Enquanto estudos anteriores descrevem as lagoas como isoladas do mar pelo cordão arenoso, com abertura periódica da barra, por fenômeno natural ou por intervenção antrópica, em Piratininga ou em Itaipu; o parecer da SPU afirma a existência de barra permanente em Piratininga, o canal do Tibau.
Diante dessas divergências, a equipe de Felipe Peixoto realizou uma pesquisa documental que comprovasse uma das duas teses contraditórias. Até o momento, todos os documentos encontrados apontam para a comprovação dos estudos anteriores, isto é: as lagoas de Piratininga e Itaipu eram separadas do mar, não existindo uma barra permanente que pudesse fazer com que o nível das lagoas fosse influenciado pelas marés oceânicas. Dentre os documentos encontrados destacam-se os mapas antigos que mostram as lagoas separadas do mar por um cordão arenoso. São eles:
1- Plano Topográfico do Porto e Entrada do Rio de Janeiro e seus oredores de 1778 (mapoteca do Ministério das Relações Exteriores- reproduzido do livro Niterói Cidade Sorriso, de Carlos Wehrs)
2- new and most corect Chart of the Entrance and Harbour of Rio de Janeiro London 1821 (Centro de Hidrografia da Marinha)
3- Planta do Rio de Janeiro 1828 (Biblioteca Nacional reproduzido do livro São Lourenço, editado pela Prefeitura de Niterói)
4- Mapa produzido pela Station Francese de L Amerique Meridionale 1829 (Centro de Hidrografia da Marinha)
5- Carta Náutica de 1922. (Centro de Hidrografia da Marinha)
6- Carta Náutica de 1961. (Centro de Hidrografia da Marinha)
Esta tese é também confirmada por relatos históricos, como este trecho a respeito da Lagoa de Piratininga, atribuído a Aires do Casal, encontrado no livro Notas para a história de Niterói, de Maia Forte:
com três quartos de légua leste-oeste e largura proporcionada, fica pouco menos de milha afastada do Saco de São João de Caraí. É piscosa e separada do mar por um cômoro de areia formado pela ressaca, e que se rompe todos os invernos, para não se alagarem as terras adjacentes.

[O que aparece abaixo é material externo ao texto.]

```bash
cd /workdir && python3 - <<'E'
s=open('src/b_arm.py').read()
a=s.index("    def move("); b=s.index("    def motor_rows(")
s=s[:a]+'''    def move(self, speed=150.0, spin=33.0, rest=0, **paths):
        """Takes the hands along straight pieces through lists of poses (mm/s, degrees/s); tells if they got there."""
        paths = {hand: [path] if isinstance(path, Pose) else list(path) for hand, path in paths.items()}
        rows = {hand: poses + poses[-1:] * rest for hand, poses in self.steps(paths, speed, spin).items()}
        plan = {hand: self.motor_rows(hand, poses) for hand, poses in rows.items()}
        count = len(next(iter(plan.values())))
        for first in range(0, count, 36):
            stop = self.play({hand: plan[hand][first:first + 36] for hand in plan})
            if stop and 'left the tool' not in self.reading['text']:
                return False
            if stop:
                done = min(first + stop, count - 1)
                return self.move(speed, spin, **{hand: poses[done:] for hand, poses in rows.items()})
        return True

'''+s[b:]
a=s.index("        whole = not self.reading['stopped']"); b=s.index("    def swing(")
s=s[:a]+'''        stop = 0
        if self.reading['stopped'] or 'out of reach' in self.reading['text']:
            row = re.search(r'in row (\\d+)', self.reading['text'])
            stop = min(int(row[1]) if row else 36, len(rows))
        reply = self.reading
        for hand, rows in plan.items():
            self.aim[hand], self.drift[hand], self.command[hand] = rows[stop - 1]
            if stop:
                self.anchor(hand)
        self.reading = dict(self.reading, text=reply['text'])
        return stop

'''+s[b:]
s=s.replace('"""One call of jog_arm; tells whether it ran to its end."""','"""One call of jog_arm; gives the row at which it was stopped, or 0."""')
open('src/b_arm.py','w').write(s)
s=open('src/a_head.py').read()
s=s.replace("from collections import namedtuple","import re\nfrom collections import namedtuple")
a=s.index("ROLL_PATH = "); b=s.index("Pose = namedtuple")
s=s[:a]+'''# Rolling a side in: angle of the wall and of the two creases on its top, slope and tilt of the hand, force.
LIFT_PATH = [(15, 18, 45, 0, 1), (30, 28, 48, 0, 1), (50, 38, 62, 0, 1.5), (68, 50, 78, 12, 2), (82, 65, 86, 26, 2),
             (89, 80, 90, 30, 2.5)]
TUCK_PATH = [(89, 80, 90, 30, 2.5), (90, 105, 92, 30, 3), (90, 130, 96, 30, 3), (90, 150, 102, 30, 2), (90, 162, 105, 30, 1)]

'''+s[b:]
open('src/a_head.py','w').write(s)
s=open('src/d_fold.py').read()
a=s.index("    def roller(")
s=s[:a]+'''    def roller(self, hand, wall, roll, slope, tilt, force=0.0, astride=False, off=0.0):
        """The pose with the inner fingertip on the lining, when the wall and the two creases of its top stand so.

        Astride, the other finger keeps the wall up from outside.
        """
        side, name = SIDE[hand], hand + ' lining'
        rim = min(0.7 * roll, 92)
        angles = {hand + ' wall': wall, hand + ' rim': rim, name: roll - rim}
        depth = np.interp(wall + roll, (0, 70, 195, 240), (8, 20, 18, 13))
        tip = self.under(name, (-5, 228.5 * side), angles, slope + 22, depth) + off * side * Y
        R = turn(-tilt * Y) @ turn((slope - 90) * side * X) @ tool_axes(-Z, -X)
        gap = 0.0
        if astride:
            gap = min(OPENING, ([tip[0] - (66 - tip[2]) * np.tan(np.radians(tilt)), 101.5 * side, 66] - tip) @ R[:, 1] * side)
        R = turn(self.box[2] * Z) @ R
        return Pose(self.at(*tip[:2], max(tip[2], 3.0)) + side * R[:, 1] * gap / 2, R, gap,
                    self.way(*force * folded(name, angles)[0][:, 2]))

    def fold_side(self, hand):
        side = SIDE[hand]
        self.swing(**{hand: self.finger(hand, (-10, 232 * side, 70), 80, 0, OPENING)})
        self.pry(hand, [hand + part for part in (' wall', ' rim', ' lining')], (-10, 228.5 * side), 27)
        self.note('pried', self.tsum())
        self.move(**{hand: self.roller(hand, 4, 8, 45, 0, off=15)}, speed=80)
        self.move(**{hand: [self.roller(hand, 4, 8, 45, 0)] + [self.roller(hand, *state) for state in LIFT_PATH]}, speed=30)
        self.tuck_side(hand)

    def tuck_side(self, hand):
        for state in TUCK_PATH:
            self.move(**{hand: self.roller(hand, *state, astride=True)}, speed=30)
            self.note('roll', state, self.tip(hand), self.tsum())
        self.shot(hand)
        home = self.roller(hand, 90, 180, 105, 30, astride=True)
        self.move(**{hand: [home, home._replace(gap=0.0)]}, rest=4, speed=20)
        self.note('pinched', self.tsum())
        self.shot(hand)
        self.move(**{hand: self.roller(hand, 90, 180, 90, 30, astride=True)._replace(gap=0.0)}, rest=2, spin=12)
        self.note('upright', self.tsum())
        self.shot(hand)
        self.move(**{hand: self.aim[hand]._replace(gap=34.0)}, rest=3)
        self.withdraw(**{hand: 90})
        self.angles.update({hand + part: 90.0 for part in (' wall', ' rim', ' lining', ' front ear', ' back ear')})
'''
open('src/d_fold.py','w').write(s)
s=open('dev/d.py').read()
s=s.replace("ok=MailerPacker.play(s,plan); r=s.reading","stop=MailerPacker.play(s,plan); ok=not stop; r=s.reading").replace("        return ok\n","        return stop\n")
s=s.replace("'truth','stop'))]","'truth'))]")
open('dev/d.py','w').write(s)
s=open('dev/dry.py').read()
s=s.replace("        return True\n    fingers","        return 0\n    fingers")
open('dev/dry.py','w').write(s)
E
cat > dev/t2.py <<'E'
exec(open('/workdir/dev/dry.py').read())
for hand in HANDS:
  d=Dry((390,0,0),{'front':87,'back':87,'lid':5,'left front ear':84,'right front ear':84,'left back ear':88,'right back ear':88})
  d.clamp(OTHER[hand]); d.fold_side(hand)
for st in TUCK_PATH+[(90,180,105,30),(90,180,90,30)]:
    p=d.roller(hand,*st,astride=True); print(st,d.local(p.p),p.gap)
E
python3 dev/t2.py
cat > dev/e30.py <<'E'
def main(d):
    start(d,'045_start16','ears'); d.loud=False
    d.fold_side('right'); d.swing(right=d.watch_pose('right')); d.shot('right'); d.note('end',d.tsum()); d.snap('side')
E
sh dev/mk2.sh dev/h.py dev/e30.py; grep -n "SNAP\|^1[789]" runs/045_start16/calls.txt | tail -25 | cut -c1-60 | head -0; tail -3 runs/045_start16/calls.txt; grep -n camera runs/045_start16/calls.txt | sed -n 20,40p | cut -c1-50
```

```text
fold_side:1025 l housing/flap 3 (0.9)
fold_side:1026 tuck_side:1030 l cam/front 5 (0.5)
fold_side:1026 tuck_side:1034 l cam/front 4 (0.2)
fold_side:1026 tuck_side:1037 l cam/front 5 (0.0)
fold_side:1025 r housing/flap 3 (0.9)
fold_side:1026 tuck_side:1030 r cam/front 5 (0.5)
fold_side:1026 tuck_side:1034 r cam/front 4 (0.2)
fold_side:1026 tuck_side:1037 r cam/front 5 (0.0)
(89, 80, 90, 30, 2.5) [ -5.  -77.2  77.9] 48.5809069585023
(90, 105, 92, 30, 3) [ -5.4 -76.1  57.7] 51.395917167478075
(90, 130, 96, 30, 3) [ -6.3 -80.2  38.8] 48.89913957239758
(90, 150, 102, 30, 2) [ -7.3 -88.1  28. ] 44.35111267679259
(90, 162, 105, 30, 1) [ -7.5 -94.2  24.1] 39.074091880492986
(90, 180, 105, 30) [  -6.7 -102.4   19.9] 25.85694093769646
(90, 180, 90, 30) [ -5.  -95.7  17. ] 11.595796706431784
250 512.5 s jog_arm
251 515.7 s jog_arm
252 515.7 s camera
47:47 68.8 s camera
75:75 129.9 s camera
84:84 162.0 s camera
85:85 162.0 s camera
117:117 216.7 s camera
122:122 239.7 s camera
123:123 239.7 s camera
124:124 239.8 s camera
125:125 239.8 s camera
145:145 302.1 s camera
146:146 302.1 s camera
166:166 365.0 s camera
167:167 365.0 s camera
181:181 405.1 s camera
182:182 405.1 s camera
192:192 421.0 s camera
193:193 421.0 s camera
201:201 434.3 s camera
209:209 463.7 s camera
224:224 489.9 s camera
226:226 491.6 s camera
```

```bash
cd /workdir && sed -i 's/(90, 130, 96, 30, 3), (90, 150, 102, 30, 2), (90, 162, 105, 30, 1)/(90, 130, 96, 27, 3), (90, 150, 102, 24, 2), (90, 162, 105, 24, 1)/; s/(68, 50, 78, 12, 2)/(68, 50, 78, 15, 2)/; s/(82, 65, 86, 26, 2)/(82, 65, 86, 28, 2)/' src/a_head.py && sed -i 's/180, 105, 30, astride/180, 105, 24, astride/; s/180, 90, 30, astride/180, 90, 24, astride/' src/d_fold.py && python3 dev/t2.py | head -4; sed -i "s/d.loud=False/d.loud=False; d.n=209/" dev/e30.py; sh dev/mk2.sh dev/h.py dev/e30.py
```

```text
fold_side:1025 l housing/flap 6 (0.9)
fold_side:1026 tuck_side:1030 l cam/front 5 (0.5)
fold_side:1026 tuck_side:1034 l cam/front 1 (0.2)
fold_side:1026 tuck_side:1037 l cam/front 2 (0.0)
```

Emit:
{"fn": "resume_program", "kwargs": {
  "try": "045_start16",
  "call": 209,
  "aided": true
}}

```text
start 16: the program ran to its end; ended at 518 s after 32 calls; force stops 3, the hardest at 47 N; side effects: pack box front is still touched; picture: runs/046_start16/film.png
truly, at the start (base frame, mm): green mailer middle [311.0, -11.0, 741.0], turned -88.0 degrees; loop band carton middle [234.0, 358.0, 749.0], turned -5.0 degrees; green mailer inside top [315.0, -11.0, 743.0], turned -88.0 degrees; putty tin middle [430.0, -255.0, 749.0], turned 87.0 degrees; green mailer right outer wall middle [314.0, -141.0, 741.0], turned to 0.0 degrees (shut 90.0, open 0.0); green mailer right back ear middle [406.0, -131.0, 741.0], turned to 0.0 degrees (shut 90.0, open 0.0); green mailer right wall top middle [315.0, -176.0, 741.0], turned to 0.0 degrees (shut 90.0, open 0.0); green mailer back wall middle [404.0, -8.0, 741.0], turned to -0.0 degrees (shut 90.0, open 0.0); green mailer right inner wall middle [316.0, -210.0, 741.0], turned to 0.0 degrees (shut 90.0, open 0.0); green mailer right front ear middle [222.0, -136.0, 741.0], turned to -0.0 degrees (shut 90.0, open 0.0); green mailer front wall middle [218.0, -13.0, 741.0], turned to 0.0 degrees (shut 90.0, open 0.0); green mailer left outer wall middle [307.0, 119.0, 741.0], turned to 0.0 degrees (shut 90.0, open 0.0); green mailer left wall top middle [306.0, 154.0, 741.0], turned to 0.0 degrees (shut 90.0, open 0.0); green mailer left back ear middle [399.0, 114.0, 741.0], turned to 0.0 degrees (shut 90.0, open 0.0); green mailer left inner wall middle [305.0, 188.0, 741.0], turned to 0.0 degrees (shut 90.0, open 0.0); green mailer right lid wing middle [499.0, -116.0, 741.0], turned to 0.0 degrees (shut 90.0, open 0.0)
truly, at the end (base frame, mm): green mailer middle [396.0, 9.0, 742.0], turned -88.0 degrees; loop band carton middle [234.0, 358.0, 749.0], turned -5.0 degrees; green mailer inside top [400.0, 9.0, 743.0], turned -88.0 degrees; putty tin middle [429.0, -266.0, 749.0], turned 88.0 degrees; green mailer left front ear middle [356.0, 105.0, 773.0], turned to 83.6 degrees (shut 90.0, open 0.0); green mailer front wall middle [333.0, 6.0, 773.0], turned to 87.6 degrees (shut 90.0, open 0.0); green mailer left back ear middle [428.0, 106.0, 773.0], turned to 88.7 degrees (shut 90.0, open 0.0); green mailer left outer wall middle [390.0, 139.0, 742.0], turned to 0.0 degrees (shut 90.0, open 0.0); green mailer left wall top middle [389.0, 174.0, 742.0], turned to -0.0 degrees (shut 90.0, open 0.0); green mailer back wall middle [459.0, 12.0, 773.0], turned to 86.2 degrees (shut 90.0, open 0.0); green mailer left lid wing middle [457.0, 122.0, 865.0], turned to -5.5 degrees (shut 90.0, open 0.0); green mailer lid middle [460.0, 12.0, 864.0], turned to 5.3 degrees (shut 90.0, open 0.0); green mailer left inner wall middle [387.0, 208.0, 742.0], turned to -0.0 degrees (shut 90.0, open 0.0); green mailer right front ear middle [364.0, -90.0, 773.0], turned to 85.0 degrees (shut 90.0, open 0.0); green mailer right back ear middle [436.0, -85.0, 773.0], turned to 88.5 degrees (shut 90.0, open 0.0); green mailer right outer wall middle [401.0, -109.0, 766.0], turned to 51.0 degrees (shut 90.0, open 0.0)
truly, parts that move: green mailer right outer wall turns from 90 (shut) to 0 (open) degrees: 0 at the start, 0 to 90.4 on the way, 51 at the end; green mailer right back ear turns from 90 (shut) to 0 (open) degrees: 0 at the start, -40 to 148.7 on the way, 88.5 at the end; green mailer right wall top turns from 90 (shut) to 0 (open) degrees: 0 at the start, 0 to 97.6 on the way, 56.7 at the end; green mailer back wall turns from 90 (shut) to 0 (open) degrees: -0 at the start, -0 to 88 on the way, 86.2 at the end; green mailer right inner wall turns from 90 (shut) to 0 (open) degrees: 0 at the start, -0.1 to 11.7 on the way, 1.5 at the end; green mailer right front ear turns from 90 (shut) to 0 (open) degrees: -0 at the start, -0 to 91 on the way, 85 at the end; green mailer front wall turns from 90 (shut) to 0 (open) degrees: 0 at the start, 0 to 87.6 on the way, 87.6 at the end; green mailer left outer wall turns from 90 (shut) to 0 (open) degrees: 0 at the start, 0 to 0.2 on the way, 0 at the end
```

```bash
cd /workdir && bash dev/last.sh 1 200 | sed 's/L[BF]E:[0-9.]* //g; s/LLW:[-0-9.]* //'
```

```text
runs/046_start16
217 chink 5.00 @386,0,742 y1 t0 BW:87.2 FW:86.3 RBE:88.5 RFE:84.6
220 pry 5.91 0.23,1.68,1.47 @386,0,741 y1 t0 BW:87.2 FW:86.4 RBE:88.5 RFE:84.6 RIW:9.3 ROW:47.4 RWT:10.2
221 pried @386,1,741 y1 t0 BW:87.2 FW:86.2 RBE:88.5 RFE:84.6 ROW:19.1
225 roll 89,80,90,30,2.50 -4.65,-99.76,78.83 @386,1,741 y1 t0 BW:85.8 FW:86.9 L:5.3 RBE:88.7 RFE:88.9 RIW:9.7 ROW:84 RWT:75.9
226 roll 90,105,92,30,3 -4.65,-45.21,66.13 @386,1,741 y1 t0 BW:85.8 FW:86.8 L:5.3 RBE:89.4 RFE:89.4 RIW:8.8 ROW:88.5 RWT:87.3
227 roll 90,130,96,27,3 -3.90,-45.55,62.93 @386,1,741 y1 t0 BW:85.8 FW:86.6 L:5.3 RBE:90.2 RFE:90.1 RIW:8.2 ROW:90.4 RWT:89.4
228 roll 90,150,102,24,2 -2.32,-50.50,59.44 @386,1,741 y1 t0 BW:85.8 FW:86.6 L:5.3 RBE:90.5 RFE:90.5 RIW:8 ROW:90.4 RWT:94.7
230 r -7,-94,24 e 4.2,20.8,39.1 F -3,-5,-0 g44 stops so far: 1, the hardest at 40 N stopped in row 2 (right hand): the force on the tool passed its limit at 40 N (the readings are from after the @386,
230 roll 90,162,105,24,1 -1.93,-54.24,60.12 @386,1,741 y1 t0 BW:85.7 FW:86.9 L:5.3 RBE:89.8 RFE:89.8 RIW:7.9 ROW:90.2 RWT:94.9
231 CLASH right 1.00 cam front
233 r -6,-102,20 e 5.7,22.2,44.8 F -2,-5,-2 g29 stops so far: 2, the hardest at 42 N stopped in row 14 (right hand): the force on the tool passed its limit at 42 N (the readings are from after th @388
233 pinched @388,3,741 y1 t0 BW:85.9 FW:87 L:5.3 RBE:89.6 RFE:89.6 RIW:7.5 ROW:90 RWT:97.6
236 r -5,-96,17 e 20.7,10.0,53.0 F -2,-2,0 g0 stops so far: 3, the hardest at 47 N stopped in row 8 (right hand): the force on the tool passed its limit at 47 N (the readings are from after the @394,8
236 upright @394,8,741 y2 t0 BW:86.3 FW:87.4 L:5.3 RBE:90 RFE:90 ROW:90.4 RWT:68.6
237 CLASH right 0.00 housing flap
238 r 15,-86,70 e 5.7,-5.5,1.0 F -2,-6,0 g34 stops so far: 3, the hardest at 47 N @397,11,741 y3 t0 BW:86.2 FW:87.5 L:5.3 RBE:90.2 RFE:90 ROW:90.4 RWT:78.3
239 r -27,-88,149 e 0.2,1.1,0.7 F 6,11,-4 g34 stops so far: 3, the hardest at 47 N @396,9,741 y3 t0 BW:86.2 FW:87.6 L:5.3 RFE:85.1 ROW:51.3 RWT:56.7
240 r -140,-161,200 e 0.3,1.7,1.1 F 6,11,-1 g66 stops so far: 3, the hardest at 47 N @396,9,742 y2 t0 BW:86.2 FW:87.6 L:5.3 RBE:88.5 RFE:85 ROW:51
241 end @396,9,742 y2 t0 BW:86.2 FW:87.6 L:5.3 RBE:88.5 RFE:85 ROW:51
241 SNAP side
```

Diante destes documentos o trabalho aponta para as seguintes conclusões:
1- Não foi encontrado nenhum indício de existência do Canal do Tibau citado no laudo da SPU.
2- Não foi encontrado nenhum indício de influência de maré nas Lagoas de Piratininga e Itaipu, antes da abertura de barra em Itaipu. (a influência de maré é caracterizada pela oscilação periódica de 5 cm pelo menos no nível das águas, que ocorra em qualquer época do ano – decreto-lei 9.760/46)
3- Mesmo que venha a ser caracterizada a influência de maré nas lagoas, esta variação seria mínima, não se justificando a cota de +2,0 m adotada pala SPU para a demarcação.
4- A cota +2,0, adotada pala SPU, só se justificaria como cota de enchente, de origem pluvial, o que afastaria a tese de propriedade da União sobre as lagoas.